“I would it had been me he shot. If he has killed you—” Hugh gulped out.

“Nonsense!” Strangwayes answered testily. “Ride on, and trouble me with no more such talk.”

For another long space they rode in silence, Strangwayes with his head sunk on his chest and his left arm motionless. Hugh pressed close to him, lest he fall from his saddle, but he did not venture to trouble him with further speech. Thus the breaking day came upon them, as they trotted through a bit of wet woodland, and Hugh at last could see his comrade’s white face, that looked gray in the uncertain light, and thought to make out a dark splotch upon the back of his coat. At the farther verge of the wood, where a small brook, flowing across the road, broadened into a pool on the right, Strangwayes reined in his horse with two or three one-handed jerks at the bridle. “You’ll have to try your ’prentice hand at surgery,” he said, as Hugh sprang down from the bay; “adventures do often entail such postscripts.”

“Do not make a jest of it,” Hugh answered chokedly, and putting his arm about Strangwayes helped him to climb from the saddle and to seat himself on the brink of the pool. He still kept his arm about his friend, and now, feeling something damp against his sleeve, he looked closer and found the back of Strangwayes’ coat was all wet and warm. “’Tis here you’re wounded?” he cried.
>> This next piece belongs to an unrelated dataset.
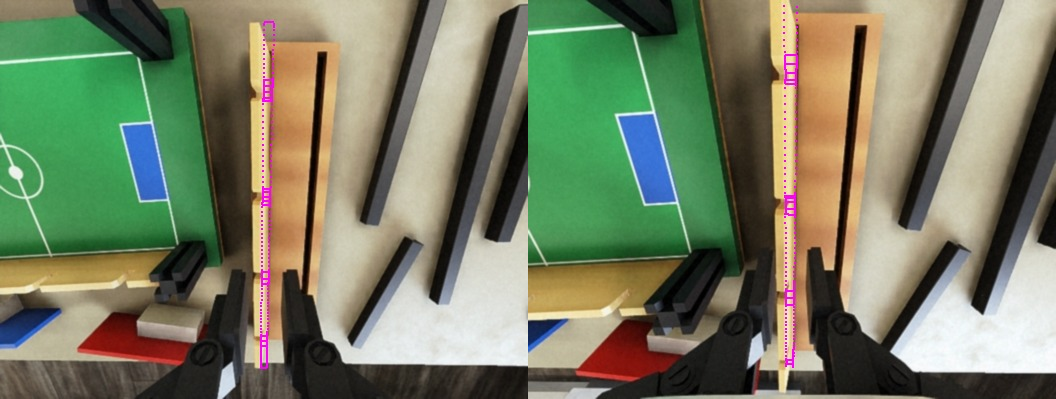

“Yes, in the back,” the other replied, with a half-suppressed groan. “A brave place for a gentleman to take his first hurt! Draw my coat off, gently. Now take my knife and rip off my shirt. ’Twill serve for bandages.”

Somehow Hugh mastered the nervous trembling in his fingers sufficiently to cut away the shirt, upon which the broad stain of red showed with sickening clearness. Beneath, Strangwayes’ back was slimy with blood, and the dark drops were oozing from a jagged wound in the fleshy part of the left shoulder. Strangwayes, who was sitting with his full weight thrown upon his right arm, never uttered sound nor winced, but Hugh sank down on his knees, and for a moment felt too faint to do more than support his friend with his arm.

“‘O dinna ye see the red heart’s blood

Run trickling down my knee,’”

Strangwayes half hummed, and turned his head to look at Hugh. His brows were puckered with pain, but there was the ghost of a smile on his lips as he drawled, “Why, Hughie, man, methinks I be the one to feel sick, not you.”

Thereat Hugh set his teeth, and, shamed into strength by the other’s courage, dipped half the cut shirt into the brook and washed the wound, tenderly as he was able, then made shift to bandage it, as Strangwayes directed. “Well, I’m still wearing a shirt,” the latter said, as Hugh carefully helped him into his coat, “but ’tis not in the usual way. You must fasten my coat up to my chin, Hugh, and pray none note my lack of linen, nor the bullet-hole in the back. What a place to be wounded!”